The article claimed that the bathtub had been invented by Lord John Russell of England in 1828, and that Cincinnatian Adam Thompson became acquainted with it during business trips there in the 1830s. Thompson allegedly went back to Cincinnati and took the first bath in the United States on December 20, 1842. The invention purportedly aroused great controversy in Cincinnati, with detractors claiming that its expensive nature was undemocratic and local doctors claiming it was dangerous. This debate was said to have spread across the nation, with an ordinance banning bathing between November and March supposedly narrowly failing in Philadelphia and a similar ordinance allegedly being effective in Boston between 1845 and 1862. After Brooklynite John F. Simpson was claimed to have invented the zinc tub in 1847, the price of bathtubs was said to have plummeted and much of the criticism against them was said to have abated. Around the same time, Oliver Wendell Holmes Sr. was claimed to have campaigned for the bathtub against remaining medical opposition in Boston; the American Medical Association supposedly granted sanction to the practice in 1850, followed by practitioners of homeopathy in 1853.

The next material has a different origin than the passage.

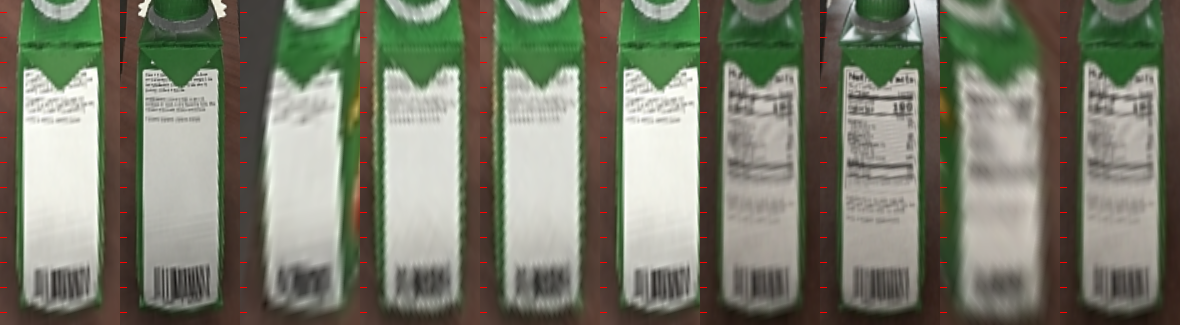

According to the article, then-Vice President Millard Fillmore visited the Thompson bathtub in March 1850 and having bathed in it became a proponent of bathtubs. Upon his accession to the presidency in July of that year, Fillmore was said to have ordered the construction of a bathtub in the White House, which allegedly refueled the controversy of providing the president with indulgences not enjoyed by George Washington or Thomas Jefferson. Nevertheless, the effect of the bathtub's installation was said to have obliterated any remaining opposition, such that it was said that every hotel in New York had a bathtub by 1860. Fillmore's bathtub was said to have remained in operation until the first administration of Grover Cleveland, when it was supposedly replaced by a bathtub that was still in operation at the time of the article's publication.
Legacy
Mencken grew concerned of people taking his article seriously, comparing it in acceptance to the Norman conquest.
In 1949 Mencken wrote:
The success of this idle hoax, done in time of war, when more serious writing was impossible, vastly astonished me. It was taken gravely by a great many other newspapers, and presently made its way into medical literature and into standard reference books. It had, of course, no truth in it whatsoever, and I more than once confessed publicly that it was only a jocosity ... Scarcely a month goes by that I do not find the substance of it reprinted, not as foolishness but as fact, and not only in newspapers but in official documents and other works of the highest pretensions.
Fillmore's birthplace of Moravia, New York, has annual "Fillmore Days" where people race in modified bathtubs. After a 20-year hiatus the Fillmore Days were revived in 2019.
Further reading
- H. L. Mencken (1949). A Mencken Chrestomathy. Alfred A. Knopf.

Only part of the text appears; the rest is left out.